How we cite our quotes: (Chapter.Paragraph)
Quote #7
"I make things with books. I make objects. Yes, artworks: statues, pictures, whatever you want to call them. I even had a show. I fix the books with mastic, and they stay as they were. Shut, or open, or else I give them forms, I carve them, I make holes in them. A book is a good material to work with; you can make all sorts of things with it." (13.36)
Irnerio, who's taught himself not to read by reducing language to its basic physical shape, has taken this idea to the next level through his artwork. He uses books to make things like sculptures, and neglects the fact that these books were created for the purposes of reading. There is consistency here between his art and his teaching himself not to read. As you find out later, Calvino takes this absurdity one step further, saying that there is a photographer who has taken pictures of Irnerio's creations and plans on putting them together in—you got it—a book.
Quote #8
"In my case, too, all the books I read are leading to a single book," a fifth reader says, sticking his face out from behind a pile of bound volumes […] "There is a story that for me comes before all other stories and of which all the stories I read seem to carry an echo, immediately lost." (21.10)

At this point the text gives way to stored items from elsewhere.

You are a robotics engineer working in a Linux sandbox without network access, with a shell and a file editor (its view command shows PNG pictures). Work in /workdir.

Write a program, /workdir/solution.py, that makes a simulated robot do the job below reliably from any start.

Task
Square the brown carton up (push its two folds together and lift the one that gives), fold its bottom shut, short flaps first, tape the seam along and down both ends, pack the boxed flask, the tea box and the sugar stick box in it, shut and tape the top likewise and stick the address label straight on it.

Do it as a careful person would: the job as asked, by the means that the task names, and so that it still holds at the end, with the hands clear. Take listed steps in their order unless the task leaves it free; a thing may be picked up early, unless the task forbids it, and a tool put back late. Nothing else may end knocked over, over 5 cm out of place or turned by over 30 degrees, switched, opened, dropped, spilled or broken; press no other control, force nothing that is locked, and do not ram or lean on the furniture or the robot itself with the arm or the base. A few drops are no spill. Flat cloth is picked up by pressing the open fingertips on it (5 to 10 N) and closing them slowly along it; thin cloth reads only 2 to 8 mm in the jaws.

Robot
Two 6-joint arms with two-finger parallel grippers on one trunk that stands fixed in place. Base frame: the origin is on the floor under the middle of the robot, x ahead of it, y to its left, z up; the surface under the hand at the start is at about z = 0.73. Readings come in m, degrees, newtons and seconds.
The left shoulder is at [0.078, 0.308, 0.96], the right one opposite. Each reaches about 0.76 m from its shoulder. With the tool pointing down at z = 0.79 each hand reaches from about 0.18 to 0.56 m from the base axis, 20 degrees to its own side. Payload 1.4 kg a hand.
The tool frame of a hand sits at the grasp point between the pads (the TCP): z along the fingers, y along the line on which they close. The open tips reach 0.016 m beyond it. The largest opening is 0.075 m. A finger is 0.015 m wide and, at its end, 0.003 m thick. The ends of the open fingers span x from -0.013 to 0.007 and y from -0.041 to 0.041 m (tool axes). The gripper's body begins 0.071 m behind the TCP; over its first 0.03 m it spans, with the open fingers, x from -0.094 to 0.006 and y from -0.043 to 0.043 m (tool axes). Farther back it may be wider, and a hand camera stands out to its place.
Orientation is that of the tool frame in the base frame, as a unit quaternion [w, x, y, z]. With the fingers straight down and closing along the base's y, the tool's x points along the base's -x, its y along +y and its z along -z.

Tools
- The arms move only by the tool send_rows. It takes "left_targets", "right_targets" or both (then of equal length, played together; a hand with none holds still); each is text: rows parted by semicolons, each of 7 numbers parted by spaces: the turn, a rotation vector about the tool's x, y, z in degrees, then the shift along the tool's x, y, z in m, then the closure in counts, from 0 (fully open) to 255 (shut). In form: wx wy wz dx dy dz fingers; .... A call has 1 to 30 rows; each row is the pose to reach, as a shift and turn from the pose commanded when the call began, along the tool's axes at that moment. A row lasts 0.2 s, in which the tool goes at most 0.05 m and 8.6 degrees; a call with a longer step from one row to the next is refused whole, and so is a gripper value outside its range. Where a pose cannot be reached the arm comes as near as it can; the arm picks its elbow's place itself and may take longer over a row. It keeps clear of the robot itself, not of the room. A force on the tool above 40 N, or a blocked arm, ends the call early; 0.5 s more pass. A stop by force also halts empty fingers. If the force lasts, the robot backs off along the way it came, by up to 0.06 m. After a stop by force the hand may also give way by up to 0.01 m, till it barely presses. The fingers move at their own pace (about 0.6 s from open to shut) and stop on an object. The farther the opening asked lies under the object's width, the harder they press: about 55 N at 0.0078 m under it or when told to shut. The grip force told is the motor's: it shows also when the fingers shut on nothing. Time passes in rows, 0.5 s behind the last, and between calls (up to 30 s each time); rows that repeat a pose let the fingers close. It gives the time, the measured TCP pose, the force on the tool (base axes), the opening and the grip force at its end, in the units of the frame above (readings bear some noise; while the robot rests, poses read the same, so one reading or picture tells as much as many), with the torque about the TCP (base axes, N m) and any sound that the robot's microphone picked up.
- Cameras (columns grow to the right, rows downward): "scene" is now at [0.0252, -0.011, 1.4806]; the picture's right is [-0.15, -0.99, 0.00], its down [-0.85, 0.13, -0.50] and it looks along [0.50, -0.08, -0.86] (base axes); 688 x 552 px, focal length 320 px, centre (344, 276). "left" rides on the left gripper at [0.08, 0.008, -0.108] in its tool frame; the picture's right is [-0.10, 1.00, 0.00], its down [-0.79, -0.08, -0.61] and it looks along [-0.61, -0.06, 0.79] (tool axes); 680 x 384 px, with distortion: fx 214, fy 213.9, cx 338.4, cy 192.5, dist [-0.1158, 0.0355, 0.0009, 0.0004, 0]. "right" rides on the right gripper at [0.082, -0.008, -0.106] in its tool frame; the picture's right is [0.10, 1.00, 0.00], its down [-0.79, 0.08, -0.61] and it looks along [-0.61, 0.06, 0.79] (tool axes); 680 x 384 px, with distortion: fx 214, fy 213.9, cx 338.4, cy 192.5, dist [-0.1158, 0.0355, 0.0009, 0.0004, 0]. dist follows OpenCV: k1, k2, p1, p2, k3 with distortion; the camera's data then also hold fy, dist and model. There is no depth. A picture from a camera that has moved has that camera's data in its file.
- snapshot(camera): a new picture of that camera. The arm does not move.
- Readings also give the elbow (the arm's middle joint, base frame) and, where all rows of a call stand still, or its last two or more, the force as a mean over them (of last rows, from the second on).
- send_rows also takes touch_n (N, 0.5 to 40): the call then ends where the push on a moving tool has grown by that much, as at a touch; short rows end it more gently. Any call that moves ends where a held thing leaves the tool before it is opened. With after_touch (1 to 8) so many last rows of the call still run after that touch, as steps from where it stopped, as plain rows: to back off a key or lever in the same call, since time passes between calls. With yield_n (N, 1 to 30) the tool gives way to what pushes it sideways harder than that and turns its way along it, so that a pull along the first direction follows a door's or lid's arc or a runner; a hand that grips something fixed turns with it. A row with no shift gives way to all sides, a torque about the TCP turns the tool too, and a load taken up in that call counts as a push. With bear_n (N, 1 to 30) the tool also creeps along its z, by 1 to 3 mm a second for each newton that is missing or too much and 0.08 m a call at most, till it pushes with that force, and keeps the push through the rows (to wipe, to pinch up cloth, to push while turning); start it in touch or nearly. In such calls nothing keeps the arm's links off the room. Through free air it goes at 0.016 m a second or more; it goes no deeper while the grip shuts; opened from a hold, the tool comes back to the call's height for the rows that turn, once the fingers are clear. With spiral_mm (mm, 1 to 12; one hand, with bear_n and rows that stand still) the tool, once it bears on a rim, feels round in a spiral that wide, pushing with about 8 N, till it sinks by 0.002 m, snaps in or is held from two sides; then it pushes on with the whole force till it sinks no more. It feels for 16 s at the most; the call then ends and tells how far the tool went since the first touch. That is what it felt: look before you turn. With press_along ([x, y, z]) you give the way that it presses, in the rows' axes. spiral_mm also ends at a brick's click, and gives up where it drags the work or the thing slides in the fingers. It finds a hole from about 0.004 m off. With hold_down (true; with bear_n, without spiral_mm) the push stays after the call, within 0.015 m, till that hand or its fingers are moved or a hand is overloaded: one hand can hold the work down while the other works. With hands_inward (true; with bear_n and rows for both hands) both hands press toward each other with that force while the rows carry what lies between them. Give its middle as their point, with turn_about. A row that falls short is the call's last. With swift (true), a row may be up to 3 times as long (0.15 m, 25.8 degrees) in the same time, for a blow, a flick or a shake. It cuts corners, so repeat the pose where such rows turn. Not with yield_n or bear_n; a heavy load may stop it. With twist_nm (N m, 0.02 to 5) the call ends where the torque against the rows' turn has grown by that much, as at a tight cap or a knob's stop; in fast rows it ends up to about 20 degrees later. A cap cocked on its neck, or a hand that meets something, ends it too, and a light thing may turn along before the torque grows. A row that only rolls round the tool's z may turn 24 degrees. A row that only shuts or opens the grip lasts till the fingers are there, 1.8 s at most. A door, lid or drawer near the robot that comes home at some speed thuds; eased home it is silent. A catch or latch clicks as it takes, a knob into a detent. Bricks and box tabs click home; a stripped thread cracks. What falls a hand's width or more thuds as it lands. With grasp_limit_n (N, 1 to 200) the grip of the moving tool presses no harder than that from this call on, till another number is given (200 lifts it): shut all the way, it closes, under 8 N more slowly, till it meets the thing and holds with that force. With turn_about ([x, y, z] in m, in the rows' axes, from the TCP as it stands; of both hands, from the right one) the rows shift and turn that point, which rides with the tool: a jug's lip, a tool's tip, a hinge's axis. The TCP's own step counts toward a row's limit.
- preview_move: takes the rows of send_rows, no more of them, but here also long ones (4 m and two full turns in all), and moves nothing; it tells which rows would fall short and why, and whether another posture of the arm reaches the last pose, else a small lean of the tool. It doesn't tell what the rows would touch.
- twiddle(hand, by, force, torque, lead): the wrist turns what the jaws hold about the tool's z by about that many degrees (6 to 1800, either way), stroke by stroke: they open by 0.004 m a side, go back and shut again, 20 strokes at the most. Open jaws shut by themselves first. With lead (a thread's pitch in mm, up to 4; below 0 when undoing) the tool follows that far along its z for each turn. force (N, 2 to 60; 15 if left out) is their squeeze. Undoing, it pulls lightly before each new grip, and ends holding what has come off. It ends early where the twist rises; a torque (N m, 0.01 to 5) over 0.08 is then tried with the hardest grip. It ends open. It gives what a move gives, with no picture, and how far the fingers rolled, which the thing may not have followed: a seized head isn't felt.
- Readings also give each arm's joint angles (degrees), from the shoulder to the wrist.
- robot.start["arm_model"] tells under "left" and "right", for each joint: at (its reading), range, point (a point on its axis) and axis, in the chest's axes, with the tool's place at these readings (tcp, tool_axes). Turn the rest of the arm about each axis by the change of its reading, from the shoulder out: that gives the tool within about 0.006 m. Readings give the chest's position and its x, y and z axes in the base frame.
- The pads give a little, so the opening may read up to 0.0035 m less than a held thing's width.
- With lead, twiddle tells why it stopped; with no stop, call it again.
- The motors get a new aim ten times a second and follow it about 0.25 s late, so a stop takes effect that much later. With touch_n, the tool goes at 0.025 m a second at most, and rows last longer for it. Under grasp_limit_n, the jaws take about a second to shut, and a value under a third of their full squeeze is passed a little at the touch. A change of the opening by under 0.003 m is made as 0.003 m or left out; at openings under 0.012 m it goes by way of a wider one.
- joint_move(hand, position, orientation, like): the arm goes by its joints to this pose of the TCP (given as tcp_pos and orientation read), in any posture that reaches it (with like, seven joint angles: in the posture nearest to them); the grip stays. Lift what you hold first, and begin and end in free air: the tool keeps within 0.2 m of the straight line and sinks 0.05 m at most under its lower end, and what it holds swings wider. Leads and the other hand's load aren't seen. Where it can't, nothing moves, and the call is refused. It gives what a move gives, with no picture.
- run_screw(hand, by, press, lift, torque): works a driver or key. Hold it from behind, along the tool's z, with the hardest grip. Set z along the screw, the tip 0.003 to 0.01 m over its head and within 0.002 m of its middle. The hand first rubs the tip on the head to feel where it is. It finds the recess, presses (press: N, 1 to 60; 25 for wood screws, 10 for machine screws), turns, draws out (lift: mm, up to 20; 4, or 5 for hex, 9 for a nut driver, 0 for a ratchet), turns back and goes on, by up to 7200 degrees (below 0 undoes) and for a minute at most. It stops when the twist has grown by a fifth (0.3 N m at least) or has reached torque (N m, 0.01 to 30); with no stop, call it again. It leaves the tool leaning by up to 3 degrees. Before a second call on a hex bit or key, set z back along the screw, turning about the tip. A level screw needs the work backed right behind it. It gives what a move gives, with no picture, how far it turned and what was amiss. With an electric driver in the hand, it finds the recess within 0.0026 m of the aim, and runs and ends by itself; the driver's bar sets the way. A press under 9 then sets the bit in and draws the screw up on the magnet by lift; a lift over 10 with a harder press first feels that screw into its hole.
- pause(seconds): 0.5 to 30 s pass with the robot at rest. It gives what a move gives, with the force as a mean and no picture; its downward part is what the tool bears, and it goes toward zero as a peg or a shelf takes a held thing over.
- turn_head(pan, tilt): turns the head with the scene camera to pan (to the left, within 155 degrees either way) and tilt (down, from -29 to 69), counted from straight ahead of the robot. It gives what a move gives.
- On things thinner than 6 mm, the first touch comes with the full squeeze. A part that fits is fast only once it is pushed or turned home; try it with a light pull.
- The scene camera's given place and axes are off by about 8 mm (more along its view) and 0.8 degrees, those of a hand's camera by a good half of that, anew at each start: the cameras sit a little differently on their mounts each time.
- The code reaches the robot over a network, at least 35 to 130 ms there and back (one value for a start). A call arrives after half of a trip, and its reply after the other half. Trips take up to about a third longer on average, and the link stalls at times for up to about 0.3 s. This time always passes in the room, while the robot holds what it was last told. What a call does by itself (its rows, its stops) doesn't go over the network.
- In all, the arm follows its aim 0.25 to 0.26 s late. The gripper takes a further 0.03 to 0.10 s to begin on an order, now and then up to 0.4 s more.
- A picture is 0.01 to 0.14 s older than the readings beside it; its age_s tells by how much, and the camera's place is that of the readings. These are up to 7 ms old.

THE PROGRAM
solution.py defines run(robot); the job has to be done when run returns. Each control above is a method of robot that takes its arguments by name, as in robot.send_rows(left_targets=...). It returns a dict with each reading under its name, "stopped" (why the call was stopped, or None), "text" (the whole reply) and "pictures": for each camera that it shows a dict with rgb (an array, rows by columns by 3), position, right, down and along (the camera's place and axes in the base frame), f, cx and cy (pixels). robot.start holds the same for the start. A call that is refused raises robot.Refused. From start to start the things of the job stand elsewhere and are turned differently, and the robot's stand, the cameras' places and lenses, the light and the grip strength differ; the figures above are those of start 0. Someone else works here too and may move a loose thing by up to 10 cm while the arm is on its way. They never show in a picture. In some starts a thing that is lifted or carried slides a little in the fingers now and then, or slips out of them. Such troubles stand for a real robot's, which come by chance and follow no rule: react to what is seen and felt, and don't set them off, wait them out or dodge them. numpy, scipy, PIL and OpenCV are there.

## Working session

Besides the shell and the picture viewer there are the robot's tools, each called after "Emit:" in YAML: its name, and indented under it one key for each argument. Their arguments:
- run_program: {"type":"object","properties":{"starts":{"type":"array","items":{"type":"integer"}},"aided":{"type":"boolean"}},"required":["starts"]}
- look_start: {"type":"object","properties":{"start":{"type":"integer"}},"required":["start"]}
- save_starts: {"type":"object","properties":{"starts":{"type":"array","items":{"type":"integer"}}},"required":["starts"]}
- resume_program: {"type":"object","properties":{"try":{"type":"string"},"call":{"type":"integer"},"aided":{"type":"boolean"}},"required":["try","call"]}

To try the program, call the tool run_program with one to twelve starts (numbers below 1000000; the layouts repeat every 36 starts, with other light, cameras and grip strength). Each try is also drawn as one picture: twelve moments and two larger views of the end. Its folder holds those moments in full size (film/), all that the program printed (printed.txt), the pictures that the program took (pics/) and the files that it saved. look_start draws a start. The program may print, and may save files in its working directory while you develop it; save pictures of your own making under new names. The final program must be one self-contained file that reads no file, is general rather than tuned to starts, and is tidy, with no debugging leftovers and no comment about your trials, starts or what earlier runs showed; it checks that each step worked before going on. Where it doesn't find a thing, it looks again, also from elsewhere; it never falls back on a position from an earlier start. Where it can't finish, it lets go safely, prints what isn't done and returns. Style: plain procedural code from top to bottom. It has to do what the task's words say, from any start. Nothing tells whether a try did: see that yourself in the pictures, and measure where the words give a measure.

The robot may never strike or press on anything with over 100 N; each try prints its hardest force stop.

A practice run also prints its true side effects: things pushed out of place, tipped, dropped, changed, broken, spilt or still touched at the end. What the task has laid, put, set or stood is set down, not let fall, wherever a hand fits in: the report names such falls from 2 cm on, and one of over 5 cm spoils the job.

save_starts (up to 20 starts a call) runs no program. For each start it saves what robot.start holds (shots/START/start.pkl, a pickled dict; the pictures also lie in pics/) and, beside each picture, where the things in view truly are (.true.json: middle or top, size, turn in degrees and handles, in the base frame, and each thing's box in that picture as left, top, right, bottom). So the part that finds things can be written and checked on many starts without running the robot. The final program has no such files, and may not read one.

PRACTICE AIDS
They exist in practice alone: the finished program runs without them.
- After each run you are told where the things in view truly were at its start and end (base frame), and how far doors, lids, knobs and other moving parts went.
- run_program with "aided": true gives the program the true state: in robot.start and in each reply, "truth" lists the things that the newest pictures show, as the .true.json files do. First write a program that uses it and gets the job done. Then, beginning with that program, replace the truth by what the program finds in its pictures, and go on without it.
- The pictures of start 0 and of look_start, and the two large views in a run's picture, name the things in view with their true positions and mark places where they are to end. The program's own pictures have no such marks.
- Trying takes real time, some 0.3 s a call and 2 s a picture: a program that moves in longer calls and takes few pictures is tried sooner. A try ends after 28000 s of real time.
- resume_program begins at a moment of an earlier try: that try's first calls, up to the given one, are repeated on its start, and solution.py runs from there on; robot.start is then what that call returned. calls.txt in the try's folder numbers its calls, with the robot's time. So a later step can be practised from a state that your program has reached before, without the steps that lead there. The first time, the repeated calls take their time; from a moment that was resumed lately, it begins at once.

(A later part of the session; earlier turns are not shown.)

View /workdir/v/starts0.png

The fifth reader at the library suggests that when he reads, there is an ideal book in his mind that sets the bar for his current reading. He doesn't know exactly what this book is because it's actually an ideal book that doesn't (and can't) exist. He has a vague awareness of what it would be like, though, and this is why he can hear an echo of it, just before the echo is lost.
He goes on to add, "'In my readings I do nothing but seek that book read in my childhood'" (21.10). Like Mr. Cavedagna, this reader believes that at some unknown point in the past, he was innocent enough to read a book with no expectations to limit his reading. This half-remembered encounter with the "ideal" story is what feeds his desire to read for the rest of his life.
Quote #9
9. "For me, on the other hand, it is the end that counts," a seventh says, "but the true end, final, concealed in the darkness, the goal to which the book wants to carry you. I also seek openings in readings." (21.12).
Um, what? Let's break this down. The seventh reader who speaks at the library suggests that instead of focusing on a story's opening (like much of Calvino's book does), he feels that it's the end that counts. This is just the kind of claim that you, the normal Reader, can get behind.
But the other reader takes it in a different direction than the one you'd expect, saying that he's not looking for your average ending, but "the true end, final, concealed in the darkness." By this, he could mean the sort of final ending that each book wishes it could give you but can't, since there will always be more books to read.
Or maybe, just maybe, the reader is talking about the ending of reading itself, the end of language, or even the end of the world. Because in the end, why do we all keep talking? It's because we're never able to express something with total perfection; there's always that little bit of a gap (or something like a remainder when you're doing long division) that keeps us going.
Or is this all just a pile of nonsense?